How nice they were! to rhyme with far A kind star did not tarry; The metre, too, was regular As schoolboy's dot and carry; And full they were of pious plums, So extra-super-moral,— For sucking Virtue's tender gums Most tooth-enticing coral.
A clean, fair copy she prepares, Makes sure of moods and tenses, With her own hand,—for prudence spares A man-(or woman-)-uensis; Complete, and tied with ribbons proud, She hinted soon how cosy a Treat it would be to read them loud After next day's Ambrosia.
The Gods thought not it would amuse So much as Homer's Odyssees, But could not very well refuse The properest of Goddesses; So all sat round in attitudes Of various dejection, As with a hem! the queen of prudes Began her grave prelection.
At the first pause Zeus said, 'Well sung!— I mean—ask Phoebus,—he knows.' Says Phoebus, 'Zounds! a wolf's among Admetus's merinos! Fine! very fine! but I must go; They stand in need of me there; Excuse me!' snatched his stick, and so Plunged down the gladdened ether.
With the next gap, Mars said, 'For me Don't wait,—naught could be finer, But I'm engaged at half past three,— A fight in Asia Minor!' Then Venus lisped, 'I'm sorely tried, These duty-calls are vip'rous; But I must go; I have a bride To see about in Cyprus.'
Then Bacchus,—'I must say good-by, Although my peace it jeopards; I meet a man at four, to try A well-broke pair of leopards.' His words woke Hermes. 'Ah!' he said, 'I so love moral theses!' Then winked at Hebe, who turned red, And smoothed her apron's creases.
Just then Zeus snored,—the Eagle drew His head the wing from under; Zeus snored,—o'er startled Greece there flew The many-volumed thunder.

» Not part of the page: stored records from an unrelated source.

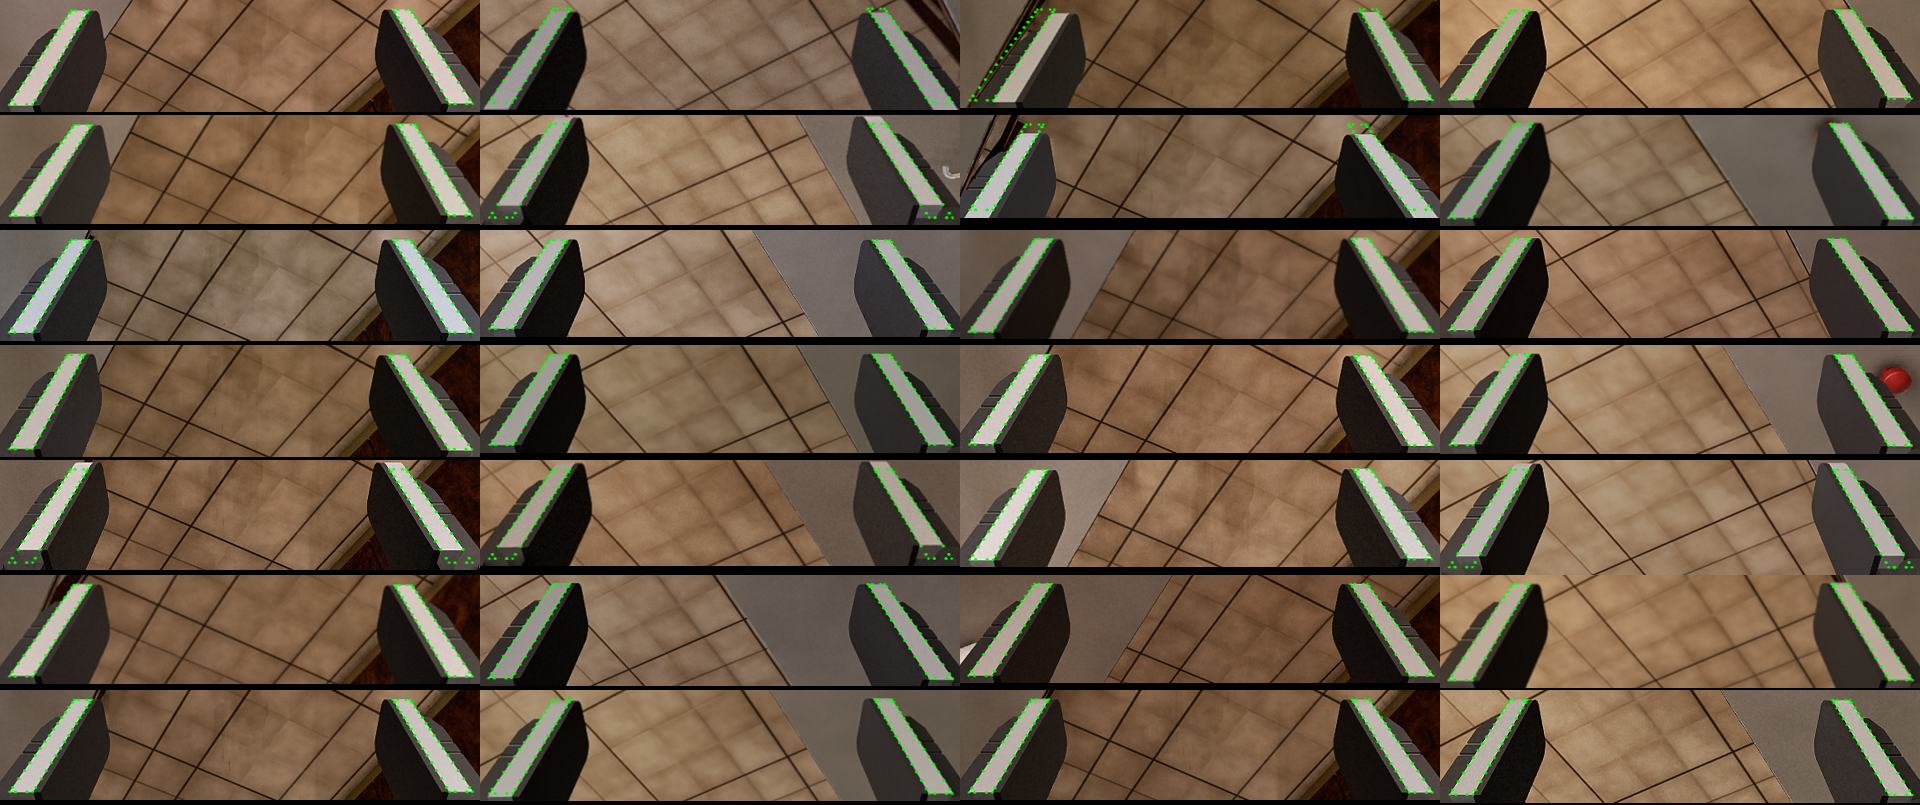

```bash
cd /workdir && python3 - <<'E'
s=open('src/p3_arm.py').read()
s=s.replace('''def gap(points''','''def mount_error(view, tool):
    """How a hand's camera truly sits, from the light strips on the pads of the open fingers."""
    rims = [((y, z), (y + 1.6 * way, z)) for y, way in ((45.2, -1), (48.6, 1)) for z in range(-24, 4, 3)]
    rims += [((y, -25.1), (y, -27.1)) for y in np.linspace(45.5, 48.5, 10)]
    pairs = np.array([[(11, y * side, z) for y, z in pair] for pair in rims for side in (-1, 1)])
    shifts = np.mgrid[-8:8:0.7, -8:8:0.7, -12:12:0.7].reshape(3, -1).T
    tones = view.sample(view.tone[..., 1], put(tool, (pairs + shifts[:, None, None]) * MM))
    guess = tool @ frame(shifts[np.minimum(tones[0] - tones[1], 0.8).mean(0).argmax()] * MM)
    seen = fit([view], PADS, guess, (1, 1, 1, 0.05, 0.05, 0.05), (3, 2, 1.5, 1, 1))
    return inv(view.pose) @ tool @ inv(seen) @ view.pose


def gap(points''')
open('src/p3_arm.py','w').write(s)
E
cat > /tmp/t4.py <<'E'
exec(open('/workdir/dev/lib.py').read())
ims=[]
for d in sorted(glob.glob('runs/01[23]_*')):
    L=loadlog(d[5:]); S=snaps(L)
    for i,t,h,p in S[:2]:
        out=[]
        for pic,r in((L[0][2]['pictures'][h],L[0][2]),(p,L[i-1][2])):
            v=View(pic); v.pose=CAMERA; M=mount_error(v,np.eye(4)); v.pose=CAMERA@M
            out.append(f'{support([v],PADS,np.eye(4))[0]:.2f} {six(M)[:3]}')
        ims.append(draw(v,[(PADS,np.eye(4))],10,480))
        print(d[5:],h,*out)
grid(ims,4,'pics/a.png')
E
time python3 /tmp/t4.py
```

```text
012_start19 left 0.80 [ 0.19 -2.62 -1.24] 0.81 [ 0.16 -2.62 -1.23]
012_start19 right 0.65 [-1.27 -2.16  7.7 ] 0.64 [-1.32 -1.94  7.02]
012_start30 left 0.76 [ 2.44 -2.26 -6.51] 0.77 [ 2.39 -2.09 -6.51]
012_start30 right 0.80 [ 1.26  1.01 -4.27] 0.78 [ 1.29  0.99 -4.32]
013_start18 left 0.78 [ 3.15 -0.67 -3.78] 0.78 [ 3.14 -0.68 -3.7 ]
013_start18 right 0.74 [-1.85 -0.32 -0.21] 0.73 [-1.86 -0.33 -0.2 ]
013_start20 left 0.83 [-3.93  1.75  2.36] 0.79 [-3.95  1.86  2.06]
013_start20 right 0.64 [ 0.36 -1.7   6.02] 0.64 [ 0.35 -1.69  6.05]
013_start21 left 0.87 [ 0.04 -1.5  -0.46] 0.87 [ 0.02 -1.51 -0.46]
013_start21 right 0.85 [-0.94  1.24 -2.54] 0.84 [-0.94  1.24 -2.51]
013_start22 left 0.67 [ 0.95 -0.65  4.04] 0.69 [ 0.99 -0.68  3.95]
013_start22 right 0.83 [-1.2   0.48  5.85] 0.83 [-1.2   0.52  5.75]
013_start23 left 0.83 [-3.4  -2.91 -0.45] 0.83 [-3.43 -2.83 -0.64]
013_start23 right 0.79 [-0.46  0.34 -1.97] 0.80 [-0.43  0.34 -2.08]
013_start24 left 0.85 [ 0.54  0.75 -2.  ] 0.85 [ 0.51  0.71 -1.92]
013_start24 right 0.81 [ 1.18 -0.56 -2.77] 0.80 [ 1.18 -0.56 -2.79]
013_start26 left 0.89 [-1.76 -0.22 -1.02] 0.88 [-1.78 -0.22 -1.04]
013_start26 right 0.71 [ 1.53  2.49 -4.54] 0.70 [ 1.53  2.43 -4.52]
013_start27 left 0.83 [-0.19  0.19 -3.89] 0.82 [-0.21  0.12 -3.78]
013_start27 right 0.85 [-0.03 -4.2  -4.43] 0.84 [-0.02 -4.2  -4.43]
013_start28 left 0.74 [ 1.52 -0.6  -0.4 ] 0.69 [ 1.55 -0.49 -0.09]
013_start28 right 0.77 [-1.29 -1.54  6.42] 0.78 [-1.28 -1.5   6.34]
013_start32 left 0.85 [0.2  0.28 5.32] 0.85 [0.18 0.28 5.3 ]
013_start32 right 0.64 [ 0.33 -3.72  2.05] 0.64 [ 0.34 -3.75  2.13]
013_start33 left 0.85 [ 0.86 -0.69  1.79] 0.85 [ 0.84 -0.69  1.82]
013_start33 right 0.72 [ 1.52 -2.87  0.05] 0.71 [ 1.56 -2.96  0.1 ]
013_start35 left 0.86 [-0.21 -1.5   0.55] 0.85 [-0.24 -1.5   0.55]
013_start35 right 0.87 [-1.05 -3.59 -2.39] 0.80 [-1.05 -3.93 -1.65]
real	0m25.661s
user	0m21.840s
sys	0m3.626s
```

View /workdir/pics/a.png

Some augurs counted nine, some, ten; Some said 'twas war, some, famine; And all, that other-minded men Would get a precious——.
Proud Pallas sighed, 'It will not do; Against the Muse I've sinned, oh!' And her torn rhymes sent flying through Olympus's back window. Then, packing up a peplus clean, She took the shortest path thence, And opened, with a mind serene, A Sunday-school in Athens.
The verses? Some in ocean swilled, Killed every fish that bit to 'em; Some Galen caught, and, when distilled, Found morphine the residuum; But some that rotted on the earth Sprang up again in copies, And gave two strong narcotics birth, Didactic verse and poppies.
Years after, when a poet asked The Goddess's opinion, As one whose soul its wings had tasked In Art's clear-aired dominion, 'Discriminate,' she said, 'betimes; The Muse is unforgiving; Put all your beauty in your rhymes, Your morals in your living.'
THE FLYING DUTCHMAN
Don't believe in the Flying Dutchman? I've known the fellow for years; My button I've wrenched from his clutch, man: I shudder whenever he nears!
He's a Rip van Winkle skipper, A Wandering Jew of the sea, Who sails his bedevilled old clipper In the wind's eye, straight as a bee.
Back topsails! you can't escape him; The man-ropes stretch with his weight, And the queerest old toggeries drape him, The Lord knows how long out of date!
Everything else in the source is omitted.